Doña Agustina llamó a la policía municipal y le indicaron que irían a la casa de La Guachita en unos minutos. Efectivamente, llegaron casi de inmediato y después de escuchar lo ocurrido, de labios de Amaranta, se dedicaron a buscar a Casildo, pero no lo encontraron. Dejaron a un elemento policíaco afuera de la casa y luego se retiraron.

Amaranta llamó por teléfono a Pablo Emilio y le contó lo ocurrido, además de preguntarle dónde estaba.

– Acabo de pasar por Chagüícuaro. En unos minutos estoy contigo –contestó Pablo Emilio-. ¡No salgas de tu casa!

Al llegar, Pablo Emilio se introdujo a la casa y abrazó a Amaranta.

– ¿Estás bien, preciosa? –Cuestionó-.

– Sí, no te preocupes. Doña Agus ya me dio un té de manzanilla y no se ha despegado de mí. Además, allá afuera, como habrás visto, hay vigilancia. ¿Cómo te fue?

– Muy bien. Gracias por todo, doña Agustina.

– No me diga eso, don Pablo Emilio. Estoy para servirles –dijo doña Agustina-.

– ¿Quieres comer? –Preguntó Amaranta-.

– Al rato. ¿Tú ya comiste? –Respondió Pablo Emilio y cuestionó, a la vez-.

– No, almorcé hace un rato –aclaró La Guachita-.

– Entonces, comeremos más tarde. Te amo, preciosa.

– Y yo a ti, guapo.

– Bueno, creo que ya estoy de sobra –terció doña Agustina-. Ya me voy. Hasta mañana.

– Hasta mañana, doña Agus. Gracias por su apoyo –refirió Amaranta-.

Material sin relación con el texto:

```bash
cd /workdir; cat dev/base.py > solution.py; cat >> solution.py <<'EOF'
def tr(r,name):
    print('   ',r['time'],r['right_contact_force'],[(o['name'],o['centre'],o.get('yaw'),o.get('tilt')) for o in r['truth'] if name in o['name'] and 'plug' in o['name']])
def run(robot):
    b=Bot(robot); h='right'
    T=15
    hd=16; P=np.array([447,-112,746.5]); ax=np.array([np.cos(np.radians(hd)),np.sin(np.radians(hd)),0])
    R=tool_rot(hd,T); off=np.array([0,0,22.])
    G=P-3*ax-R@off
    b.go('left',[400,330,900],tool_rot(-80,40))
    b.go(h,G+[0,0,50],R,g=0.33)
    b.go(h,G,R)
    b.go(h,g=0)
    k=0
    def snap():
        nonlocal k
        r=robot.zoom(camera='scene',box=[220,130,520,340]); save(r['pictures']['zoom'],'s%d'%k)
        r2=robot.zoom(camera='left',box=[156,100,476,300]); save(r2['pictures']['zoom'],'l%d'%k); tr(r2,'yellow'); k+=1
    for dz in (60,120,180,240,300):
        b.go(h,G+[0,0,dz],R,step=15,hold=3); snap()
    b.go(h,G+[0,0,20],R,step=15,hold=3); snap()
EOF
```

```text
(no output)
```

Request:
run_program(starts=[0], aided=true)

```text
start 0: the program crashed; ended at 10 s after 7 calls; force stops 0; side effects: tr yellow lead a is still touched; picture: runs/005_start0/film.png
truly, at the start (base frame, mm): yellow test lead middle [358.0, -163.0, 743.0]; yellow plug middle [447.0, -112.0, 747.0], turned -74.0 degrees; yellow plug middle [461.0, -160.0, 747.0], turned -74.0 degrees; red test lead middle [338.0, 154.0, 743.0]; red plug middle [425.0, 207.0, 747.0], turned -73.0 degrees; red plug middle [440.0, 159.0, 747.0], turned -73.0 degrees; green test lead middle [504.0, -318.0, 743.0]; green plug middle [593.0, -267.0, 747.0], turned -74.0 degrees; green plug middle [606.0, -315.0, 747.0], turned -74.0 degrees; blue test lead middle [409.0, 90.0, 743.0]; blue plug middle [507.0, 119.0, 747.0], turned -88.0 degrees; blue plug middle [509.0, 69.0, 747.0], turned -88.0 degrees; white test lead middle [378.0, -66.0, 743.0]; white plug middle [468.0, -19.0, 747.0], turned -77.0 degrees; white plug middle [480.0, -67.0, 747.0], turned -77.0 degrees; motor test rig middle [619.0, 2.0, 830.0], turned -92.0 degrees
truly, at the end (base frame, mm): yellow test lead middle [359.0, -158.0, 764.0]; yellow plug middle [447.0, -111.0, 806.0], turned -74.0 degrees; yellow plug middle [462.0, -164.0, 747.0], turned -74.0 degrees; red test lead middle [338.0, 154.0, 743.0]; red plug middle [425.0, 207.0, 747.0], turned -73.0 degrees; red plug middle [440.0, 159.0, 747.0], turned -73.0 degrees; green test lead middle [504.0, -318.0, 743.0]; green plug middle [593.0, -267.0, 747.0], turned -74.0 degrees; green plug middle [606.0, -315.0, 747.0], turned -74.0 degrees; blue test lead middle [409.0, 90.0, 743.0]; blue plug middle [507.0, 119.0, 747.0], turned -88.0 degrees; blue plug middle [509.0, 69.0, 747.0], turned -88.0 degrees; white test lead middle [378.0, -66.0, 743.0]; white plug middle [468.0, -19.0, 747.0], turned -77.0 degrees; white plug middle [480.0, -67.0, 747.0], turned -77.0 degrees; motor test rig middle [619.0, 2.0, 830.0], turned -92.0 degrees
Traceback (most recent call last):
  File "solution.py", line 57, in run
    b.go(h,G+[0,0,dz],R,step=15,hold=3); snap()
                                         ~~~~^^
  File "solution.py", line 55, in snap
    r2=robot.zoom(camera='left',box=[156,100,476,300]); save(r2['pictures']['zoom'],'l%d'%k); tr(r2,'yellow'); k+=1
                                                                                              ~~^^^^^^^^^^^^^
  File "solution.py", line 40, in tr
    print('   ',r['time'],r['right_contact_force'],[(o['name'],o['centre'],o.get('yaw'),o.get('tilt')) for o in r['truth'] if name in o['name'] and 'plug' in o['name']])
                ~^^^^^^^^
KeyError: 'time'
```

Doña Agustina no dijo más y se despidió con una sonrisa.

– No dejes de abrazarme –manifestó La Guachita, mientras se acomodaba en los brazos de Pablo Emilio-.

– Claro que no, despreocúpate. ¿Qué quieres hacer?

– Dormir, ven conmigo.

Subieron a la recámara de Amaranta y mientras ella se acostaba, Pablo Emilio se asomó por la terraza en busca de Casildo, pero no vio nada sospechoso, así que le gritó al policía que se retirara y le agradeció el apoyo. Desde ese momento en adelante, él se iba a encargar de la seguridad de Amaranta, así que los días de Casildo ya no iban a ser muchos en ese plano existencial.

Se acostó al lado de Amaranta y la abrazó hasta que se quedó profundamente dormida. Mientras ella navegaba por el mundo de los sueños, Pablo Emilio admiró la belleza de su rostro sereno, le recorrió el cuerpo con ambas manos, procurando no despertarla y no pudo evitar un principio de excitación importante. Esa mujer le alteraba los sentidos con su hermosura desbordada.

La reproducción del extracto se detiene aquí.